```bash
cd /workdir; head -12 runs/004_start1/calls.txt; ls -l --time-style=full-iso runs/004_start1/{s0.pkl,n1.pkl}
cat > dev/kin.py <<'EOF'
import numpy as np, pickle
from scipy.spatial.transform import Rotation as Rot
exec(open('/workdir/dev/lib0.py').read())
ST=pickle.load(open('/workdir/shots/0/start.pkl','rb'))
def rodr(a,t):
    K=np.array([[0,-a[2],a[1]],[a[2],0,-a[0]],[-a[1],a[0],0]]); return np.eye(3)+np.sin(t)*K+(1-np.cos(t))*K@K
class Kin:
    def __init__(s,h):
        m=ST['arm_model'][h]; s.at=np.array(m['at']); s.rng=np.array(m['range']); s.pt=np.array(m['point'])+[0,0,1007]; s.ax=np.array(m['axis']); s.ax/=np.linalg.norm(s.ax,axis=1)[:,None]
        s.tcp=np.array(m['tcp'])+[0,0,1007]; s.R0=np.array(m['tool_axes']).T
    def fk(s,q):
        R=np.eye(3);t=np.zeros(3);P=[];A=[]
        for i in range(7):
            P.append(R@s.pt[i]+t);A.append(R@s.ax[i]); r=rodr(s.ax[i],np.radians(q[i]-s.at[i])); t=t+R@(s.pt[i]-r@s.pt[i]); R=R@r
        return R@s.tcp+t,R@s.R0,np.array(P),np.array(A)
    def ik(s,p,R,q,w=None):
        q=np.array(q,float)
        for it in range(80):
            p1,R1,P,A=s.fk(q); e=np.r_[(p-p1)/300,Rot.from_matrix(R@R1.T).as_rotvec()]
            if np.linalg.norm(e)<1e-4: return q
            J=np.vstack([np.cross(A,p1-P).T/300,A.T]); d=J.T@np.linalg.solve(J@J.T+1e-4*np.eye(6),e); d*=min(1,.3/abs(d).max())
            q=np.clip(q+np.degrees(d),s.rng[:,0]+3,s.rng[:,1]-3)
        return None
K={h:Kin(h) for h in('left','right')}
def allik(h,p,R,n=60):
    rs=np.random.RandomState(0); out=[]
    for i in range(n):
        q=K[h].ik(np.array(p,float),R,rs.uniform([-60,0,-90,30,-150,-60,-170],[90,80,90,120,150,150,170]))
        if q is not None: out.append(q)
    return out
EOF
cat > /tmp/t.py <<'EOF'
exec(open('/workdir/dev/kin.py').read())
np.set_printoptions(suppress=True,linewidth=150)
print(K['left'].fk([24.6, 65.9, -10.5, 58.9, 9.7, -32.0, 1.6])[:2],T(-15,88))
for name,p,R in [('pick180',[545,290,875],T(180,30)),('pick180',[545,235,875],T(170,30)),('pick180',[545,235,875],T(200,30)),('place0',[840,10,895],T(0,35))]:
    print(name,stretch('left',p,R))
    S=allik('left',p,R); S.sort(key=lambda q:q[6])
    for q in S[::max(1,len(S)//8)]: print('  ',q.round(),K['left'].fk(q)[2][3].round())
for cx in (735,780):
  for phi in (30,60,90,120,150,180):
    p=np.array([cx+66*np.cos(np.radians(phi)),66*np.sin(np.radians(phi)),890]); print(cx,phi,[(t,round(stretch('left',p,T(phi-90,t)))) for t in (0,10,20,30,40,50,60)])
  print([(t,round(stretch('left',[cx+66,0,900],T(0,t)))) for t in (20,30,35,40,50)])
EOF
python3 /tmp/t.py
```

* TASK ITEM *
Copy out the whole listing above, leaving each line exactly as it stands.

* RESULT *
```bash
cd /workdir; head -12 runs/004_start1/calls.txt; ls -l --time-style=full-iso runs/004_start1/{s0.pkl,n1.pkl}
cat > dev/kin.py <<'EOF'
import numpy as np, pickle
from scipy.spatial.transform import Rotation as Rot
exec(open('/workdir/dev/lib0.py').read())
ST=pickle.load(open('/workdir/shots/0/start.pkl','rb'))
def rodr(a,t):
    K=np.array([[0,-a[2],a[1]],[a[2],0,-a[0]],[-a[1],a[0],0]]); return np.eye(3)+np.sin(t)*K+(1-np.cos(t))*K@K
class Kin:
    def __init__(s,h):
        m=ST['arm_model'][h]; s.at=np.array(m['at']); s.rng=np.array(m['range']); s.pt=np.array(m['point'])+[0,0,1007]; s.ax=np.array(m['axis']); s.ax/=np.linalg.norm(s.ax,axis=1)[:,None]
        s.tcp=np.array(m['tcp'])+[0,0,1007]; s.R0=np.array(m['tool_axes']).T
    def fk(s,q):
        R=np.eye(3);t=np.zeros(3);P=[];A=[]
        for i in range(7):
            P.append(R@s.pt[i]+t);A.append(R@s.ax[i]); r=rodr(s.ax[i],np.radians(q[i]-s.at[i])); t=t+R@(s.pt[i]-r@s.pt[i]); R=R@r
        return R@s.tcp+t,R@s.R0,np.array(P),np.array(A)
    def ik(s,p,R,q,w=None):
        q=np.array(q,float)
        for it in range(80):
            p1,R1,P,A=s.fk(q); e=np.r_[(p-p1)/300,Rot.from_matrix(R@R1.T).as_rotvec()]
            if np.linalg.norm(e)<1e-4: return q
            J=np.vstack([np.cross(A,p1-P).T/300,A.T]); d=J.T@np.linalg.solve(J@J.T+1e-4*np.eye(6),e); d*=min(1,.3/abs(d).max())
            q=np.clip(q+np.degrees(d),s.rng[:,0]+3,s.rng[:,1]-3)
        return None
K={h:Kin(h) for h in('left','right')}
def allik(h,p,R,n=60):
    rs=np.random.RandomState(0); out=[]
    for i in range(n):
        q=K[h].ik(np.array(p,float),R,rs.uniform([-60,0,-90,30,-150,-60,-170],[90,80,90,120,150,150,170]))
        if q is not None: out.append(q)
    return out
EOF
cat > /tmp/t.py <<'EOF'
exec(open('/workdir/dev/kin.py').read())
np.set_printoptions(suppress=True,linewidth=150)
print(K['left'].fk([24.6, 65.9, -10.5, 58.9, 9.7, -32.0, 1.6])[:2],T(-15,88))
for name,p,R in [('pick180',[545,290,875],T(180,30)),('pick180',[545,235,875],T(170,30)),('pick180',[545,235,875],T(200,30)),('place0',[840,10,895],T(0,35))]:
    print(name,stretch('left',p,R))
    S=allik('left',p,R); S.sort(key=lambda q:q[6])
    for q in S[::max(1,len(S)//8)]: print('  ',q.round(),K['left'].fk(q)[2][3].round())
for cx in (735,780):
  for phi in (30,60,90,120,150,180):
    p=np.array([cx+66*np.cos(np.radians(phi)),66*np.sin(np.radians(phi)),890]); print(cx,phi,[(t,round(stretch('left',p,T(phi-90,t)))) for t in (0,10,20,30,40,50,60)])
  print([(t,round(stretch('left',[cx+66,0,900],T(0,t)))) for t in (20,30,35,40,50)])
EOF
python3 /tmp/t.py
```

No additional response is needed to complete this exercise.